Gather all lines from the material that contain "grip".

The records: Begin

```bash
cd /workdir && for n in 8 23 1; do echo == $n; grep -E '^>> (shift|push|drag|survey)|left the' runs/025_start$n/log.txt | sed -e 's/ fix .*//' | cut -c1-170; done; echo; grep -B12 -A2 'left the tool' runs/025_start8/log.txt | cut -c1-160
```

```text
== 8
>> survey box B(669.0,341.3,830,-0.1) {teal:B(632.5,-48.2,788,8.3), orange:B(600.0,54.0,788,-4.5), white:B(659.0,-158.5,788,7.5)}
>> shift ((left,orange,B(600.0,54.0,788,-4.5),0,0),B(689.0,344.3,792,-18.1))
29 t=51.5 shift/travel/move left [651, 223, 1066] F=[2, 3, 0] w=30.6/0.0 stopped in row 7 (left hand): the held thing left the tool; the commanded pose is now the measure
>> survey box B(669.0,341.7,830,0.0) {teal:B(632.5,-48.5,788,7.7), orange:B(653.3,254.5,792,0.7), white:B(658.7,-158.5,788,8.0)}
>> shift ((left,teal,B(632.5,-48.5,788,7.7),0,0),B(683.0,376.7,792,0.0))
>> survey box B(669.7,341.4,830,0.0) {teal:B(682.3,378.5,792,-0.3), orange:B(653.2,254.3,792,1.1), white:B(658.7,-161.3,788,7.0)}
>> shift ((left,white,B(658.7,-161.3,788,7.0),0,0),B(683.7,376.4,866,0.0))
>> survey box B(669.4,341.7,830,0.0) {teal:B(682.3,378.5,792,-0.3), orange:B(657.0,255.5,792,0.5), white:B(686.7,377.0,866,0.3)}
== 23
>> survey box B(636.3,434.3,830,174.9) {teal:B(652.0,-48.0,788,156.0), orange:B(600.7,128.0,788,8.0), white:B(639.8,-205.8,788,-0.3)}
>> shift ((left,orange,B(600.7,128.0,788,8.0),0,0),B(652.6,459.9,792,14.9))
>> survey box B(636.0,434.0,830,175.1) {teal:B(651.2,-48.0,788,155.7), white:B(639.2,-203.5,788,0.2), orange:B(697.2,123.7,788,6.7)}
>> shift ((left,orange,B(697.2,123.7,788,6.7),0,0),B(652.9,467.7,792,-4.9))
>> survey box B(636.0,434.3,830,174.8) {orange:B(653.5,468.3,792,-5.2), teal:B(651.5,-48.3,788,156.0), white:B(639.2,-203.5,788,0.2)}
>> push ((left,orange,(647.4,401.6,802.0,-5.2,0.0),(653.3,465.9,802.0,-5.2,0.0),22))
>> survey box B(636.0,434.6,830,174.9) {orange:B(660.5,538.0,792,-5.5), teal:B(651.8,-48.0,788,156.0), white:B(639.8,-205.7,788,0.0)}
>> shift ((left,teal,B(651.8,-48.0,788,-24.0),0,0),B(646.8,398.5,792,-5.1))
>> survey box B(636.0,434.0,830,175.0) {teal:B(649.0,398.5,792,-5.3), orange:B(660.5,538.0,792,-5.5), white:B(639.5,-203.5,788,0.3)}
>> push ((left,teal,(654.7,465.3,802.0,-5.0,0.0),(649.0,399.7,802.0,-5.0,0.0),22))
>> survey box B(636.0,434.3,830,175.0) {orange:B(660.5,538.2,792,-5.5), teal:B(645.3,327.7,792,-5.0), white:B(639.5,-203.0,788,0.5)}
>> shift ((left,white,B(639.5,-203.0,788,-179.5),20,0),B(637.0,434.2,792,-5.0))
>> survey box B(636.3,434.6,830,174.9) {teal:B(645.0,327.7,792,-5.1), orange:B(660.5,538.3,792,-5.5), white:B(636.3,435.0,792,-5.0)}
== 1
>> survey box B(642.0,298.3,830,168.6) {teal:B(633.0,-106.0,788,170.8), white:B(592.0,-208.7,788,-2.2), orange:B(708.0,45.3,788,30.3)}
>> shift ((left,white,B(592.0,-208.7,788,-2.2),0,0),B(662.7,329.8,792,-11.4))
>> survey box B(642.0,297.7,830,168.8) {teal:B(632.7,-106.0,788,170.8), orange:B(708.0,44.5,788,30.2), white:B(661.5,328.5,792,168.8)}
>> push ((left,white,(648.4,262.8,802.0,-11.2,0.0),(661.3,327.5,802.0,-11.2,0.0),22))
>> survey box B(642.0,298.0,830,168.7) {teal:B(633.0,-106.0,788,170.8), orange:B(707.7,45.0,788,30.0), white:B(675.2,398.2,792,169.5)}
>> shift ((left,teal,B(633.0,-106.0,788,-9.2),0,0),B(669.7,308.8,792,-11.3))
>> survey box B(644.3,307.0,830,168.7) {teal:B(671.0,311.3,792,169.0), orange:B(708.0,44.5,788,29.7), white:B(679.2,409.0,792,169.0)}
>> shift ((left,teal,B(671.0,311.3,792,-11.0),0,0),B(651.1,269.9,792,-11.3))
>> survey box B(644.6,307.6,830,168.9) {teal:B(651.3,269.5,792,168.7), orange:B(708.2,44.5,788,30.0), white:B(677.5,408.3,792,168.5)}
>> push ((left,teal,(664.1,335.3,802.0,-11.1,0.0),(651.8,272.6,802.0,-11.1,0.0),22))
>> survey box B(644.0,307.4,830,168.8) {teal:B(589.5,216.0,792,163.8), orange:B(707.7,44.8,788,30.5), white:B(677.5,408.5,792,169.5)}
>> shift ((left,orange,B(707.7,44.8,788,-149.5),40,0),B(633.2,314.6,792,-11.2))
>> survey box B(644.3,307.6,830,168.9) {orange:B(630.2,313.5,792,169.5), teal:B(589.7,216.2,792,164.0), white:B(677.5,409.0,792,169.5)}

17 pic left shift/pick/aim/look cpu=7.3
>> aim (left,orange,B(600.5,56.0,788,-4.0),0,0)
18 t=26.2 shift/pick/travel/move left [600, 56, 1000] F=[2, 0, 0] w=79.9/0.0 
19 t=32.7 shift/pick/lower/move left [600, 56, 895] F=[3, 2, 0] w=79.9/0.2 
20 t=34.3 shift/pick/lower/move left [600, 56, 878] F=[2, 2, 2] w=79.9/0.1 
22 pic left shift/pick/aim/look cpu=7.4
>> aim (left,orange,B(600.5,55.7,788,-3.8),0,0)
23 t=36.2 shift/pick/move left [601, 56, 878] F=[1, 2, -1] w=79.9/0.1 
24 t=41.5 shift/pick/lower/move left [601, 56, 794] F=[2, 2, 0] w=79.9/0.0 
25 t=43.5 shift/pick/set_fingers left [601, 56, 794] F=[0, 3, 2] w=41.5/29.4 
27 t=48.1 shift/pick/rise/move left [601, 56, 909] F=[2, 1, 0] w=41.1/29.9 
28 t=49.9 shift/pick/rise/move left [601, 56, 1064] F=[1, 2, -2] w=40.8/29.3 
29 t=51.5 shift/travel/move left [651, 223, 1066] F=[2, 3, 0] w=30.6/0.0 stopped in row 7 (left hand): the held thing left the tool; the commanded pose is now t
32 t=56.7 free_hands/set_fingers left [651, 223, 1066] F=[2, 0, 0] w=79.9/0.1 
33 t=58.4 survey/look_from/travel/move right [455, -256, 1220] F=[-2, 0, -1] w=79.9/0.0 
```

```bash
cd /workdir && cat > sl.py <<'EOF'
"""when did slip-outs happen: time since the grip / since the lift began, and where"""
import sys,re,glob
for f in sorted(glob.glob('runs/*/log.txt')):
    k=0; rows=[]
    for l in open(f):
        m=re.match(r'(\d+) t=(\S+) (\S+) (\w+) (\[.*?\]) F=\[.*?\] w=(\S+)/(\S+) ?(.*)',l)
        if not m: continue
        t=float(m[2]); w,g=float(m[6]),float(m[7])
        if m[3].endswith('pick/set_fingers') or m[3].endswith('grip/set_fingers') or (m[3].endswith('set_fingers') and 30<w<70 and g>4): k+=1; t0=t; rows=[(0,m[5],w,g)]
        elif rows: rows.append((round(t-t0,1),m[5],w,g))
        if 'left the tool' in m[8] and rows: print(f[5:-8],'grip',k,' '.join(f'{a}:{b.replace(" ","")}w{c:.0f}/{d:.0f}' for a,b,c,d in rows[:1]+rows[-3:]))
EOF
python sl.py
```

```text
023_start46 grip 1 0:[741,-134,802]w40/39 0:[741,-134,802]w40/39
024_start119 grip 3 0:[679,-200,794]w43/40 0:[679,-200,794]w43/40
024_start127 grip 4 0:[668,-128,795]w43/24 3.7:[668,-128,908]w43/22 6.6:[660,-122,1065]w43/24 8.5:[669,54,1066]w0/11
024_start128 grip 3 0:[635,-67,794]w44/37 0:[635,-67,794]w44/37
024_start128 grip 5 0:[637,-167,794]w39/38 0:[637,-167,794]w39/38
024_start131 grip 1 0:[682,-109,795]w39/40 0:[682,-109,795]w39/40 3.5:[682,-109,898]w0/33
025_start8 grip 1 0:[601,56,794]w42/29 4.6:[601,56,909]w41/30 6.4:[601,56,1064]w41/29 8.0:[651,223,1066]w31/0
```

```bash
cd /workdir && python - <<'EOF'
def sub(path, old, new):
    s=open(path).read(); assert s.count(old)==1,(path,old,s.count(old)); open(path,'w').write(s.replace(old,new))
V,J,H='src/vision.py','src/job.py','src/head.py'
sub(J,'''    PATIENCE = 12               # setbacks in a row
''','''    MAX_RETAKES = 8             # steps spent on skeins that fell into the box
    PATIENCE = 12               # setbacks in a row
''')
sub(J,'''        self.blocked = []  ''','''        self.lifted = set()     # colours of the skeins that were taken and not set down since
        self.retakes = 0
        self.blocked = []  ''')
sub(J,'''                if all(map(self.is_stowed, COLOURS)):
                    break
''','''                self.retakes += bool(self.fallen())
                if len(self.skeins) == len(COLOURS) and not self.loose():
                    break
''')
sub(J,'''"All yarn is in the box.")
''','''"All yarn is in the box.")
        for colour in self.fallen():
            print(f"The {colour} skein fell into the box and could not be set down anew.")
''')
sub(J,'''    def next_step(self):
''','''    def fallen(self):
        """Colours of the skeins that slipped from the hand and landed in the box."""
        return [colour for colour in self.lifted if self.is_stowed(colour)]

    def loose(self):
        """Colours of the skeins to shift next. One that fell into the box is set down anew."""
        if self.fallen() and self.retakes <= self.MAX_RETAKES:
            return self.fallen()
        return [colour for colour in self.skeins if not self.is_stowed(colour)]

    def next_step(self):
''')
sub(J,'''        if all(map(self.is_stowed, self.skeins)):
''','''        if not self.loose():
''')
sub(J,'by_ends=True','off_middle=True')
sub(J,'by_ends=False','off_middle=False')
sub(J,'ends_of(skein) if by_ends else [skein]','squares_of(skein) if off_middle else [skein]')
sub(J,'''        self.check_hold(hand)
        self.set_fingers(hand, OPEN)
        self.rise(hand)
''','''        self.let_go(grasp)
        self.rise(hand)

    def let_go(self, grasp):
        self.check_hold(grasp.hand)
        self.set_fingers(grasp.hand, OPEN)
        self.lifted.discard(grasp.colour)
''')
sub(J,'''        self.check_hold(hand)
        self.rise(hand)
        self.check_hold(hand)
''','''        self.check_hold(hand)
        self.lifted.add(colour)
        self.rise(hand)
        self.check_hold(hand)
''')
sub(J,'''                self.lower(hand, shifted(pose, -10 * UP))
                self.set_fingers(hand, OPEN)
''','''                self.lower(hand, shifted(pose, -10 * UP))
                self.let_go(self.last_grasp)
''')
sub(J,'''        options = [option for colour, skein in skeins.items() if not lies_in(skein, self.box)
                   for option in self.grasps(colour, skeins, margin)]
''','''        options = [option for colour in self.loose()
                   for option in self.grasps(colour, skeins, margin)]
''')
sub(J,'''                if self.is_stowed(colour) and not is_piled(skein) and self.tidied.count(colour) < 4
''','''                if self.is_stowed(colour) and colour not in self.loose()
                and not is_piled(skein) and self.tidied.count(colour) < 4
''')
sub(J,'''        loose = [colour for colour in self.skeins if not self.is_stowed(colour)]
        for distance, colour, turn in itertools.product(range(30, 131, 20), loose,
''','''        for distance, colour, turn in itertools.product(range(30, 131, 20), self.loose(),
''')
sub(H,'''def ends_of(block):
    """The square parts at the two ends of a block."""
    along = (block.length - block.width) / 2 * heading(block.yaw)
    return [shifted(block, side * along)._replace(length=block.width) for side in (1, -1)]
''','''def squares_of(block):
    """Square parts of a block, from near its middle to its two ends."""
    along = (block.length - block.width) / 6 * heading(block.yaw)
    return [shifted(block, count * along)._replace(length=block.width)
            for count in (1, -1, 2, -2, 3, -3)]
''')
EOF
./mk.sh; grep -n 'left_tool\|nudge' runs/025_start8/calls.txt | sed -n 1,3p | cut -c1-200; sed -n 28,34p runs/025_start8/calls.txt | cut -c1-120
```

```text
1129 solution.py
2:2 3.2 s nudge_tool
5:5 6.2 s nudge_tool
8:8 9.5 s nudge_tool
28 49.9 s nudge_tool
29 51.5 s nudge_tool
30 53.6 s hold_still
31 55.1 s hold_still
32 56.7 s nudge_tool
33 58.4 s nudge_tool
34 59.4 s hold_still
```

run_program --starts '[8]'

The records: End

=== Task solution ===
"""when did slip-outs happen: time since the grip / since the lift began, and where"""
        if m[3].endswith('pick/set_fingers') or m[3].endswith('grip/set_fingers') or (m[3].endswith('set_fingers') and 30<w<70 and g>4): k+=1; t0=t; rows=[(0,m[5],w,g)]
        if 'left the tool' in m[8] and rows: print(f[5:-8],'grip',k,' '.join(f'{a}:{b.replace(" ","")}w{c:.0f}/{d:.0f}' for a,b,c,d in rows[:1]+rows[-3:]))
023_start46 grip 1 0:[741,-134,802]w40/39 0:[741,-134,802]w40/39
024_start119 grip 3 0:[679,-200,794]w43/40 0:[679,-200,794]w43/40
024_start127 grip 4 0:[668,-128,795]w43/24 3.7:[668,-128,908]w43/22 6.6:[660,-122,1065]w43/24 8.5:[669,54,1066]w0/11
024_start128 grip 3 0:[635,-67,794]w44/37 0:[635,-67,794]w44/37
024_start128 grip 5 0:[637,-167,794]w39/38 0:[637,-167,794]w39/38
024_start131 grip 1 0:[682,-109,795]w39/40 0:[682,-109,795]w39/40 3.5:[682,-109,898]w0/33
025_start8 grip 1 0:[601,56,794]w42/29 4.6:[601,56,909]w41/30 6.4:[601,56,1064]w41/29 8.0:[651,223,1066]w31/0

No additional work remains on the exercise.